The economic crisis in Argentina and the political crisis in Chile lead the population to seek economic protection options.
Living with different crises, Argentina and Chile resort to Bitcoin for economic protection
Opinion Two of South America’s most important countries are experiencing serious crises this year and seem to be turning to Bitcoin for economic protection: Argentina and Chile.
Our two neighboring countries live in different scenarios, but they leave no room for doubt, they live in crisis: Chile has been going through an economic and social crisis for over a year and has now culminated in the approval of a plebiscite to overthrow the constitution, which was the legacy of the dictator Augusto Pinochet’s period. Argentina is experiencing the serious consequences of three years of recession aggravated by the pandemic, dragging along with it the „eternal“ exchange crisis, with increased inflation, a surge in the dollar and increased poverty.
Chainalysis points out that the biggest blows with Bitcoin in Latin America are from Brazil
Macri’s failure and miserable growing with Fernández
The economic policies of neoliberal Mauricio Macri, who promised „zero poverty,“ domination of inflation and foreign investment, in the words of the former president himself, have failed. He delivered the country with extreme poverty indices (38% of the population, 8% in miserable conditions), explosion of inflation and devaluation of almost 40% of a currency that was already fragile and scarce foreign investment.
The neoliberal failure lit the kirchnerist flame in the country, which had been extinguished, and led to the election of Alberto Fernandez last year. With the arrival of the pandemic, Argentina made a lockdown that was relatively successful in public health, but it was an economic and social failure.
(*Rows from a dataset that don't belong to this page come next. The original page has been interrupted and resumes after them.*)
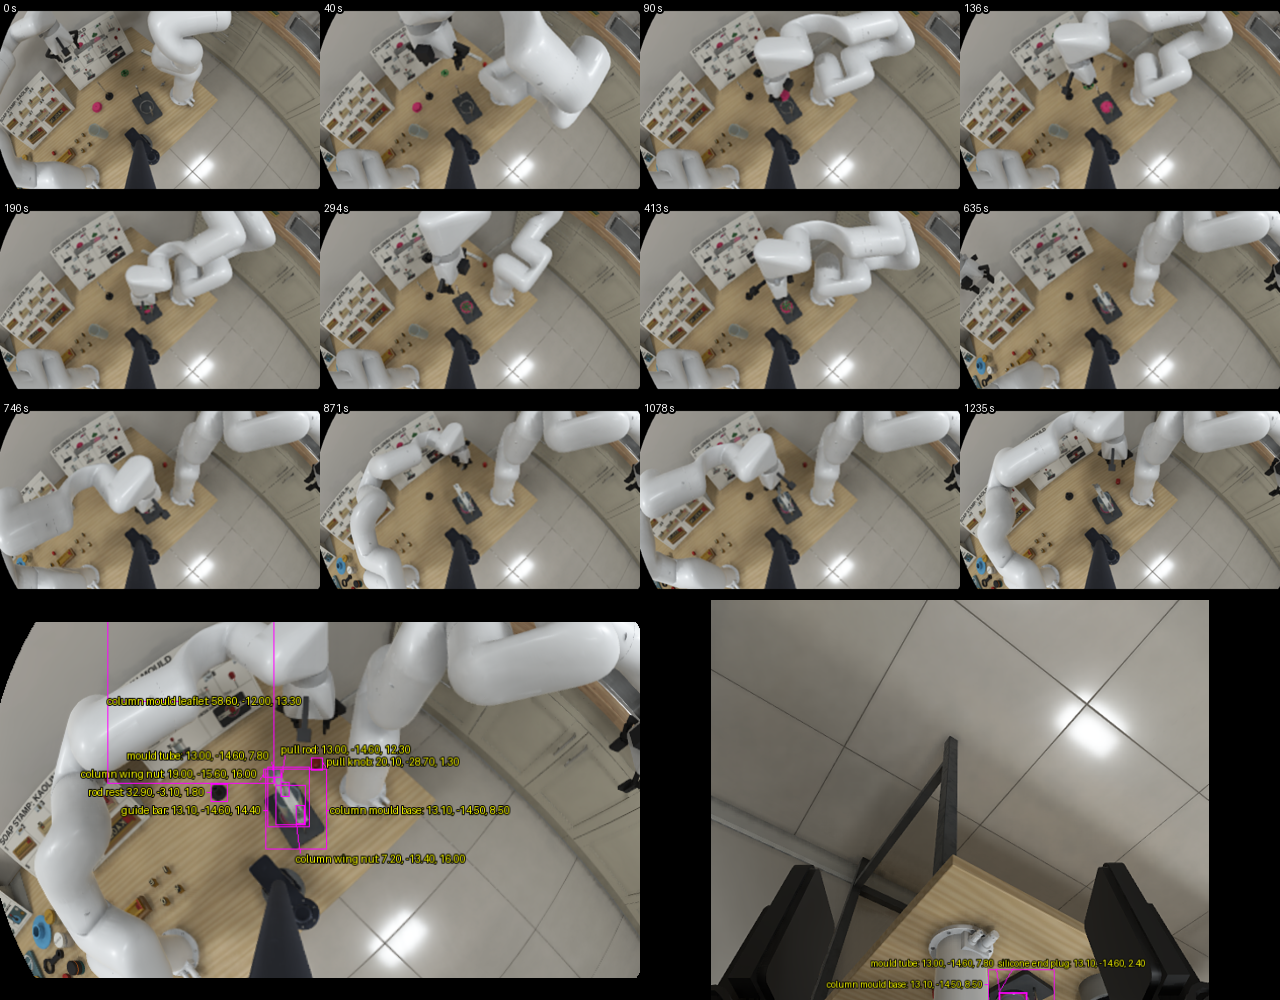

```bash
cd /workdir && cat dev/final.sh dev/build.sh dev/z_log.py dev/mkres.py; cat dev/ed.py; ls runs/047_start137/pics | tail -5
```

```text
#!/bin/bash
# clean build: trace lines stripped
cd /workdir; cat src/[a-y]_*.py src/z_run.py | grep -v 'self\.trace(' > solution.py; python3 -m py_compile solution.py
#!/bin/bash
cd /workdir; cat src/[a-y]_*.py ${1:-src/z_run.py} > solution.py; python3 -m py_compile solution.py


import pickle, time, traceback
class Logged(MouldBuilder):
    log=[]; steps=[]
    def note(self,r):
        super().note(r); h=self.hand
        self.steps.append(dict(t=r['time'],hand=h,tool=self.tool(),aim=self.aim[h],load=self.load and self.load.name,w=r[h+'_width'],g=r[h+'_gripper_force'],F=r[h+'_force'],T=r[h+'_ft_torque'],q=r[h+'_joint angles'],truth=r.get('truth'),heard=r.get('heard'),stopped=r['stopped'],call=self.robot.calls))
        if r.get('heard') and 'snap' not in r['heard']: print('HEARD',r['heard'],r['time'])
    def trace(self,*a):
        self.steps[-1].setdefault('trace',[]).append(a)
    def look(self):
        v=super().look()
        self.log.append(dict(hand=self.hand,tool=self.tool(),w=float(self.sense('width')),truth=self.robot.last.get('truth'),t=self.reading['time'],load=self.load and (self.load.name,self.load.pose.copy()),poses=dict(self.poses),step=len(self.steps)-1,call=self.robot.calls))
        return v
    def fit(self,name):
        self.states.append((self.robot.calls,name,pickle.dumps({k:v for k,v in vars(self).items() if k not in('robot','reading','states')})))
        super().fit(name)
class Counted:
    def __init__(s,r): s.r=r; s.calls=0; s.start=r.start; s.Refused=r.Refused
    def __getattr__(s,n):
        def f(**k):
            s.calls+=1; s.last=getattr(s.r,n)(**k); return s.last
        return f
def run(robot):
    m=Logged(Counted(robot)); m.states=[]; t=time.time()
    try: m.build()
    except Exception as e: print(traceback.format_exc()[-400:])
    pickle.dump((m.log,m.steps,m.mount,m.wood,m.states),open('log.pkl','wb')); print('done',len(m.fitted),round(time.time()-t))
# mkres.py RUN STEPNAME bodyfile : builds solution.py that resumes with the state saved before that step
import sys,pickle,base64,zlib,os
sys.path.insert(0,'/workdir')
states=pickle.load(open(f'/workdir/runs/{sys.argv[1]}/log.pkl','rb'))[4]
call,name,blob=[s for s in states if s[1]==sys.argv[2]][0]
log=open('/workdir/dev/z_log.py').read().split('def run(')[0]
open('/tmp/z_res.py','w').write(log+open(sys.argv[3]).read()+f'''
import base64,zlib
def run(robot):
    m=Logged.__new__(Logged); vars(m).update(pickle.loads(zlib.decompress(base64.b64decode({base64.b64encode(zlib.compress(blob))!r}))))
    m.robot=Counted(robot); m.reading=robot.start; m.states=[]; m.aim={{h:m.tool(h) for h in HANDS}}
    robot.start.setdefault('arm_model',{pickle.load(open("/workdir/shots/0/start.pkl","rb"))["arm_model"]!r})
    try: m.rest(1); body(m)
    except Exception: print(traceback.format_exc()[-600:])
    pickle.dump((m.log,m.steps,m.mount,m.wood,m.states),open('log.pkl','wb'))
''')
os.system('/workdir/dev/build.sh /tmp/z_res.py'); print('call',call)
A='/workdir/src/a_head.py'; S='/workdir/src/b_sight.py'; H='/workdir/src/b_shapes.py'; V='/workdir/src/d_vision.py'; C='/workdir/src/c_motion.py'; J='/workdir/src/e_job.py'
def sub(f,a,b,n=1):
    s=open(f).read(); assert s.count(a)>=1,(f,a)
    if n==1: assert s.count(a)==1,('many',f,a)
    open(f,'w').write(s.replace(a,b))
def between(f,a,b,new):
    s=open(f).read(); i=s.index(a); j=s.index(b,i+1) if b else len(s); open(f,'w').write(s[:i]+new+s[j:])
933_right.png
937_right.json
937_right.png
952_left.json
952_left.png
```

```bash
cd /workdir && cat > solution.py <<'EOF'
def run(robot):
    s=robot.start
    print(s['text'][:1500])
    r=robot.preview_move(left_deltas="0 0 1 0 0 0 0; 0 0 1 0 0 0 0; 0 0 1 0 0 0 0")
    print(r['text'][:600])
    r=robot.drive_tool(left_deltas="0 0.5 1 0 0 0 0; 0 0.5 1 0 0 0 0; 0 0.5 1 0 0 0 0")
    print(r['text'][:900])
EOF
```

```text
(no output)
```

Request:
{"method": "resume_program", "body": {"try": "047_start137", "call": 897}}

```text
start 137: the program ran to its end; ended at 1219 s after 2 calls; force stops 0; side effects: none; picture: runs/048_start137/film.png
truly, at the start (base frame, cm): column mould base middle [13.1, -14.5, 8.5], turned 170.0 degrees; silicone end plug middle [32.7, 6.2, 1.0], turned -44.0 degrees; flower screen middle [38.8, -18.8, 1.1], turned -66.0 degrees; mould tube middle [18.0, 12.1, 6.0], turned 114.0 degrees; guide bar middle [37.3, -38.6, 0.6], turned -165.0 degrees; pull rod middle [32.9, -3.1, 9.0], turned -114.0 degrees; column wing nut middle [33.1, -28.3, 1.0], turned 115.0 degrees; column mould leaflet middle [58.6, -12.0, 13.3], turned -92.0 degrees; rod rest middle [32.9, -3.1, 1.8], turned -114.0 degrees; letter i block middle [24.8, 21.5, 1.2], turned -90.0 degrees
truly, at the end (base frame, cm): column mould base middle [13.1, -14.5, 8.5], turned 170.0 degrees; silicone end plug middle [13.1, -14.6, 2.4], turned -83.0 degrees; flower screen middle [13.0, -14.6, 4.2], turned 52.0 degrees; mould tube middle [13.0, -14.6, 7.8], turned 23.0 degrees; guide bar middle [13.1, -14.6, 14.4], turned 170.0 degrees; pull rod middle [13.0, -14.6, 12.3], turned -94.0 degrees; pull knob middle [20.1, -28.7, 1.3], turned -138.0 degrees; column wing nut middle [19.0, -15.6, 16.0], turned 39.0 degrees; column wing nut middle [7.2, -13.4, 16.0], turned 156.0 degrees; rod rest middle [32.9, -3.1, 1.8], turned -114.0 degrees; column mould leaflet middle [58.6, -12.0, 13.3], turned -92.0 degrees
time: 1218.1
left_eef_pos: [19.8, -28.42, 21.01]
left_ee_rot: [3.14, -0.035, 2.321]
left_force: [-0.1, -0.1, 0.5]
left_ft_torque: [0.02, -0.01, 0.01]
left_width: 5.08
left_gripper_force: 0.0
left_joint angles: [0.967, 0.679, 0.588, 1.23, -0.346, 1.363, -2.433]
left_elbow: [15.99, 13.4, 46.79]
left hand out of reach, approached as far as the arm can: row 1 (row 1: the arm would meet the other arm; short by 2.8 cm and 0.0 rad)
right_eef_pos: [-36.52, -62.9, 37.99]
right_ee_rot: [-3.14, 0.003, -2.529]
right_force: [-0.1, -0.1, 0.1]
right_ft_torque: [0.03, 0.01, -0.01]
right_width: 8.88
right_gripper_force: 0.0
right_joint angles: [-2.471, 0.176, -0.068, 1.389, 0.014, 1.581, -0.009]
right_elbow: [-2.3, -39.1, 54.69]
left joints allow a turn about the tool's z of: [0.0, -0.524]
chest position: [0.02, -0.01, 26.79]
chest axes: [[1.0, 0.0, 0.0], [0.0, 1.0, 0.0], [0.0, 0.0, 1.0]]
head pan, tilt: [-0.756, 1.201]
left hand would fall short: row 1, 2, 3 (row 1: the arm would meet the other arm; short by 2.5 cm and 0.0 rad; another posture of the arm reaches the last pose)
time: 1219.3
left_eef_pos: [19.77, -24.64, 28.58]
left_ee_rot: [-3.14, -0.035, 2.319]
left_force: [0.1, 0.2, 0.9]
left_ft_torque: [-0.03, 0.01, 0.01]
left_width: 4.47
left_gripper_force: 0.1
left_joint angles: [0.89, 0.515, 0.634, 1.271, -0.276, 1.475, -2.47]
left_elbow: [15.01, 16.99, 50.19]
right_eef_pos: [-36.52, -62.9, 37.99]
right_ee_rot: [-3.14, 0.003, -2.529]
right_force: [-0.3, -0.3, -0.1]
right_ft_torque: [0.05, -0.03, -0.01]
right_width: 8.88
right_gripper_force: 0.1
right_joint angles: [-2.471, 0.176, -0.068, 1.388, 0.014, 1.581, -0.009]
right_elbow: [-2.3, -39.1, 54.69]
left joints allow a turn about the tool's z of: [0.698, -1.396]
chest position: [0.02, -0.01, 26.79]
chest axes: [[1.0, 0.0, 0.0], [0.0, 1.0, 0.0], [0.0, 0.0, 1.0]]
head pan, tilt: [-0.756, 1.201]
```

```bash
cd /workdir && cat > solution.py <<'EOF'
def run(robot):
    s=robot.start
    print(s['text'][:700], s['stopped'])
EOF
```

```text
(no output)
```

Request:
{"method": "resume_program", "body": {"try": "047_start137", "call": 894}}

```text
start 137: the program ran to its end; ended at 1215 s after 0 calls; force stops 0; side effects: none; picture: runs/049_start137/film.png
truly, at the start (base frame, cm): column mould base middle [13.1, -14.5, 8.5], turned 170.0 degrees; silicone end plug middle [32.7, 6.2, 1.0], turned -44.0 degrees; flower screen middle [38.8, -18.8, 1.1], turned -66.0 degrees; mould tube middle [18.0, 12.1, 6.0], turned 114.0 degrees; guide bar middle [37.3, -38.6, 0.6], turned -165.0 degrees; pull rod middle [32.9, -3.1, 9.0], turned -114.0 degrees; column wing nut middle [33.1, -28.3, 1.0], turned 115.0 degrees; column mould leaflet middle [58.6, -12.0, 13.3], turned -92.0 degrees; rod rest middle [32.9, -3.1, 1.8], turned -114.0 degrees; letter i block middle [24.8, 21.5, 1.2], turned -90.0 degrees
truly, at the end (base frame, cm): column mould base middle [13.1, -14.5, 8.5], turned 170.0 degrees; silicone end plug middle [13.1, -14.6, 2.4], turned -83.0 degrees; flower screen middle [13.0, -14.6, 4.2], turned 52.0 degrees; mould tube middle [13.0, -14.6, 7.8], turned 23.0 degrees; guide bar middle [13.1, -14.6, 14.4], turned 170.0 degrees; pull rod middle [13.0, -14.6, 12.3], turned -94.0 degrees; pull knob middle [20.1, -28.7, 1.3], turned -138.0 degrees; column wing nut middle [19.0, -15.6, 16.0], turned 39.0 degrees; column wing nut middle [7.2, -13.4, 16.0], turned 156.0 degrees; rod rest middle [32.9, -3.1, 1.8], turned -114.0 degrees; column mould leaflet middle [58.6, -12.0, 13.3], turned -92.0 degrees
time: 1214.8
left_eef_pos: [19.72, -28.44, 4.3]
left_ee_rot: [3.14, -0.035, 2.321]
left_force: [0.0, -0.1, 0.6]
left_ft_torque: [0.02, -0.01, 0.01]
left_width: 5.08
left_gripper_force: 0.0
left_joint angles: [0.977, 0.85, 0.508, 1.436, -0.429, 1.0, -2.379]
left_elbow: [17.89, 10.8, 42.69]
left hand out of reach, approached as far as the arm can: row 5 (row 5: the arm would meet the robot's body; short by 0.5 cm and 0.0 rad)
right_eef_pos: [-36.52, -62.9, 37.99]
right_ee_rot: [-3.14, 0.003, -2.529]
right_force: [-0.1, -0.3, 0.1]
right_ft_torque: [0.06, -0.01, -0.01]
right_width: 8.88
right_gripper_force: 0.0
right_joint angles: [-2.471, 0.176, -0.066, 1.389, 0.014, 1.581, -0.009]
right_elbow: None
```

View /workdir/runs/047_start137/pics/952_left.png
Almost seven months after the quarantine, Argentina is poorer and more unequal, there was a lack of essential products, inflation skyrocketed and the government now intervened in the possibilities of economic protection of the population itself, limiting the purchase of dollars to $ 200 per person and with tax of 35% on purchases in credit and debit cards using dollars.
The situation is so serious that banks and citizens are already trading in dollars, replacing the peso and generating a heated clandestine market. As a result, the country’s foreign exchange reserves melted to a mere $37 billion, almost 10% of that of neighboring continental Brazil.
Former World Bank director Otaviano Canuto tried to explain the Argentine crisis to the government360:
„The restriction measures in place were already harsh, and the government tightened them further, hitting individuals and companies, going far beyond the ‚invading‘ foreign investors. In the case of companies, the government is trying to force them to restructure their foreign debts“.
The scenario seems to boost the market for cryptomoeda. Coindance data on the P2P LocalBitcoins exchange prove this thesis. The exchange registered its highest trading volume in Argentina in June 2020, with more than US$ 125 million traded for two weeks in a row.
The country, which already has in the culture of the population the habit of saving dollars for economic protection since the 1990s, now also resorts to cryptomoedas in these cases. With the worsening of the COVID-19 indexes in the last two weeks and a series of protests in the country, the fear of the population has also become Bitcoin.
Trading at LocalBitcoins was less than $70 million in early October, before the government announced more interventionist measures to buy dollars, to more than $90 million last week, a significant 23% increase in days weeks in the volume traded at BTC.
In Chile, the violence of the political crisis and the end of the Pinochet constitution
Argentina’s neighbor in the Pacific Ocean, Chile, is experiencing a violent political upheaval that began in October 2019 and did not even cool down during the pandemic. The liberal government of Salvador Piñera had a small victory in proposing a plebiscite last week, overthrowing the ultraliberal constituent inherited by the Augusto Pinochet dictatorship, one of the most bloodthirsty and perverse on the continent.
Argentina’s neighbor in the Pacific Ocean, Chile, is experiencing a violent political upheaval that began in October 2019 and did not even cool down during the pandemic. The liberal government of Salvador Piñera had a small victory in proposing a plebiscite last week, overthrowing the ultraliberal constituent inherited by the Augusto Pinochet dictatorship, one of the most bloodthirsty and perverse on the continent.
From October 2019 until today, politics dominates the debates in Chile.